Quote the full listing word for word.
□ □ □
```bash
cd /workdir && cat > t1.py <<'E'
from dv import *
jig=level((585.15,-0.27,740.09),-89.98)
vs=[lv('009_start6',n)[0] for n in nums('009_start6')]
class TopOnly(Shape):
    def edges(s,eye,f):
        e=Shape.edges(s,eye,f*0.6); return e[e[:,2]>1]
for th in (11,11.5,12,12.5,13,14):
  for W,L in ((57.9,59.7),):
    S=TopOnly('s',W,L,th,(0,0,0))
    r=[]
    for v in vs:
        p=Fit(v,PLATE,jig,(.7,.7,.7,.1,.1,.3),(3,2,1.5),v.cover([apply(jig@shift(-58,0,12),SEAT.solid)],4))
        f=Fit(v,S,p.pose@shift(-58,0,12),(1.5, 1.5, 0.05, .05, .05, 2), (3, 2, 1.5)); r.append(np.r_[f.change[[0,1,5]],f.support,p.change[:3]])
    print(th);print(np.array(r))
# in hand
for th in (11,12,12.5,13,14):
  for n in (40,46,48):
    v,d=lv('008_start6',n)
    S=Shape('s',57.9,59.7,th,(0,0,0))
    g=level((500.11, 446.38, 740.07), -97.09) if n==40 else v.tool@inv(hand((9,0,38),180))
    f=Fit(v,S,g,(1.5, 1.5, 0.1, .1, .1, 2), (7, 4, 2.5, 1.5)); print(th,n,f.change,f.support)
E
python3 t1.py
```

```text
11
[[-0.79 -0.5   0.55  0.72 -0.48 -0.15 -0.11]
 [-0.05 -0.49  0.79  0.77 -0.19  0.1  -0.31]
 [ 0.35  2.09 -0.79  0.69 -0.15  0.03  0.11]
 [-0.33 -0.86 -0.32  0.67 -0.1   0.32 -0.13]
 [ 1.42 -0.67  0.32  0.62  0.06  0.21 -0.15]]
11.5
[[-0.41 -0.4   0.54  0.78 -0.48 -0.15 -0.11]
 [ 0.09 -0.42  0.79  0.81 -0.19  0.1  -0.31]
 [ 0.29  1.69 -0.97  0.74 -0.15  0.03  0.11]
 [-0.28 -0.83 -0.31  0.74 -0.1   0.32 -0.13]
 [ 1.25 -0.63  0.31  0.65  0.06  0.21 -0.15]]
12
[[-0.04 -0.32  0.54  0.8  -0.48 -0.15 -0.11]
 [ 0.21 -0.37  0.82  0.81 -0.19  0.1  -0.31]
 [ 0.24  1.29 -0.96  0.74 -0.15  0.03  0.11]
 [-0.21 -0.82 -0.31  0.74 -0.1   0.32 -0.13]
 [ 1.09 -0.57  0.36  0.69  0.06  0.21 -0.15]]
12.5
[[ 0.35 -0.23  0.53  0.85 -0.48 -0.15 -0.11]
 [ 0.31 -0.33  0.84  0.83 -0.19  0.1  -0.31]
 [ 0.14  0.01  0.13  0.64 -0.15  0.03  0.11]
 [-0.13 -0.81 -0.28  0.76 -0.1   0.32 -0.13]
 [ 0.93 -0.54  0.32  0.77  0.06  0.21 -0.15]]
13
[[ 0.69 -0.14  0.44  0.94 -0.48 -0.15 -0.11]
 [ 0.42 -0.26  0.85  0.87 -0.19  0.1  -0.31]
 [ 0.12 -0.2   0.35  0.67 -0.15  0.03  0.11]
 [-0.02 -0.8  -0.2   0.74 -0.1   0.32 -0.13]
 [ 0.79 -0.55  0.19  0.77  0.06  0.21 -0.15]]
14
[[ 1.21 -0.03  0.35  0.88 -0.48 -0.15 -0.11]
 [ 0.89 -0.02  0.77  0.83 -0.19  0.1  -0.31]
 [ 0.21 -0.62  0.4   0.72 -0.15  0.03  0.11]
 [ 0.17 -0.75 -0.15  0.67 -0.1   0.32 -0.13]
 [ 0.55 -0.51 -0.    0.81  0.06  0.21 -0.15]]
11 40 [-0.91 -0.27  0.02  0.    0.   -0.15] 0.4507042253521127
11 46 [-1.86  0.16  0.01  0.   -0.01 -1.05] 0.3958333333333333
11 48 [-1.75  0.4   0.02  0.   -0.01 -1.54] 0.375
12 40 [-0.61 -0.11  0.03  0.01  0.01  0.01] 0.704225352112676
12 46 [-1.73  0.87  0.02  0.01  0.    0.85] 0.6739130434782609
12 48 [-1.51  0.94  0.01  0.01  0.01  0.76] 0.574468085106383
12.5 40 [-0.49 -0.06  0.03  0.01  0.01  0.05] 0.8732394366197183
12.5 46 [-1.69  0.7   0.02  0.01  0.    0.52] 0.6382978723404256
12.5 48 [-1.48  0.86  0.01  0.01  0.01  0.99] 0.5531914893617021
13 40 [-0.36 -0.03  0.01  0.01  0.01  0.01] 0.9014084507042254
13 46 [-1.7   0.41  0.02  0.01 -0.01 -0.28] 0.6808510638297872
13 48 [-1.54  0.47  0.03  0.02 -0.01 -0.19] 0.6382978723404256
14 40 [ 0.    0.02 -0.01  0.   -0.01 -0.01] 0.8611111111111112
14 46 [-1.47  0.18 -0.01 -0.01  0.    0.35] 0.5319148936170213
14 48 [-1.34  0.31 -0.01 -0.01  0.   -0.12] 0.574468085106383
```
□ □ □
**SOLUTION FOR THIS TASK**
```bash
cd /workdir && cat > t1.py <<'E'
from dv import *
jig=level((585.15,-0.27,740.09),-89.98)
vs=[lv('009_start6',n)[0] for n in nums('009_start6')]
class TopOnly(Shape):
    def edges(s,eye,f):
        e=Shape.edges(s,eye,f*0.6); return e[e[:,2]>1]
for th in (11,11.5,12,12.5,13,14):
  for W,L in ((57.9,59.7),):
    S=TopOnly('s',W,L,th,(0,0,0))
    r=[]
    for v in vs:
        p=Fit(v,PLATE,jig,(.7,.7,.7,.1,.1,.3),(3,2,1.5),v.cover([apply(jig@shift(-58,0,12),SEAT.solid)],4))
        f=Fit(v,S,p.pose@shift(-58,0,12),(1.5, 1.5, 0.05, .05, .05, 2), (3, 2, 1.5)); r.append(np.r_[f.change[[0,1,5]],f.support,p.change[:3]])
    print(th);print(np.array(r))
# in hand
for th in (11,12,12.5,13,14):
  for n in (40,46,48):
    v,d=lv('008_start6',n)
    S=Shape('s',57.9,59.7,th,(0,0,0))
    g=level((500.11, 446.38, 740.07), -97.09) if n==40 else v.tool@inv(hand((9,0,38),180))
    f=Fit(v,S,g,(1.5, 1.5, 0.1, .1, .1, 2), (7, 4, 2.5, 1.5)); print(th,n,f.change,f.support)
E
python3 t1.py
```

```text
11
[[-0.79 -0.5   0.55  0.72 -0.48 -0.15 -0.11]
 [-0.05 -0.49  0.79  0.77 -0.19  0.1  -0.31]
 [ 0.35  2.09 -0.79  0.69 -0.15  0.03  0.11]
 [-0.33 -0.86 -0.32  0.67 -0.1   0.32 -0.13]
 [ 1.42 -0.67  0.32  0.62  0.06  0.21 -0.15]]
11.5
[[-0.41 -0.4   0.54  0.78 -0.48 -0.15 -0.11]
 [ 0.09 -0.42  0.79  0.81 -0.19  0.1  -0.31]
 [ 0.29  1.69 -0.97  0.74 -0.15  0.03  0.11]
 [-0.28 -0.83 -0.31  0.74 -0.1   0.32 -0.13]
 [ 1.25 -0.63  0.31  0.65  0.06  0.21 -0.15]]
12
[[-0.04 -0.32  0.54  0.8  -0.48 -0.15 -0.11]
 [ 0.21 -0.37  0.82  0.81 -0.19  0.1  -0.31]
 [ 0.24  1.29 -0.96  0.74 -0.15  0.03  0.11]
 [-0.21 -0.82 -0.31  0.74 -0.1   0.32 -0.13]
 [ 1.09 -0.57  0.36  0.69  0.06  0.21 -0.15]]
12.5
[[ 0.35 -0.23  0.53  0.85 -0.48 -0.15 -0.11]
 [ 0.31 -0.33  0.84  0.83 -0.19  0.1  -0.31]
 [ 0.14  0.01  0.13  0.64 -0.15  0.03  0.11]
 [-0.13 -0.81 -0.28  0.76 -0.1   0.32 -0.13]
 [ 0.93 -0.54  0.32  0.77  0.06  0.21 -0.15]]
13
[[ 0.69 -0.14  0.44  0.94 -0.48 -0.15 -0.11]
 [ 0.42 -0.26  0.85  0.87 -0.19  0.1  -0.31]
 [ 0.12 -0.2   0.35  0.67 -0.15  0.03  0.11]
 [-0.02 -0.8  -0.2   0.74 -0.1   0.32 -0.13]
 [ 0.79 -0.55  0.19  0.77  0.06  0.21 -0.15]]
14
[[ 1.21 -0.03  0.35  0.88 -0.48 -0.15 -0.11]
 [ 0.89 -0.02  0.77  0.83 -0.19  0.1  -0.31]
 [ 0.21 -0.62  0.4   0.72 -0.15  0.03  0.11]
 [ 0.17 -0.75 -0.15  0.67 -0.1   0.32 -0.13]
 [ 0.55 -0.51 -0.    0.81  0.06  0.21 -0.15]]
11 40 [-0.91 -0.27  0.02  0.    0.   -0.15] 0.4507042253521127
11 46 [-1.86  0.16  0.01  0.   -0.01 -1.05] 0.3958333333333333
11 48 [-1.75  0.4   0.02  0.   -0.01 -1.54] 0.375
12 40 [-0.61 -0.11  0.03  0.01  0.01  0.01] 0.704225352112676
12 46 [-1.73  0.87  0.02  0.01  0.    0.85] 0.6739130434782609
12 48 [-1.51  0.94  0.01  0.01  0.01  0.76] 0.574468085106383
12.5 40 [-0.49 -0.06  0.03  0.01  0.01  0.05] 0.8732394366197183
12.5 46 [-1.69  0.7   0.02  0.01  0.    0.52] 0.6382978723404256
12.5 48 [-1.48  0.86  0.01  0.01  0.01  0.99] 0.5531914893617021
13 40 [-0.36 -0.03  0.01  0.01  0.01  0.01] 0.9014084507042254
13 46 [-1.7   0.41  0.02  0.01 -0.01 -0.28] 0.6808510638297872
13 48 [-1.54  0.47  0.03  0.02 -0.01 -0.19] 0.6382978723404256
14 40 [ 0.    0.02 -0.01  0.   -0.01 -0.01] 0.8611111111111112
14 46 [-1.47  0.18 -0.01 -0.01  0.    0.35] 0.5319148936170213
14 48 [-1.34  0.31 -0.01 -0.01  0.   -0.12] 0.574468085106383
```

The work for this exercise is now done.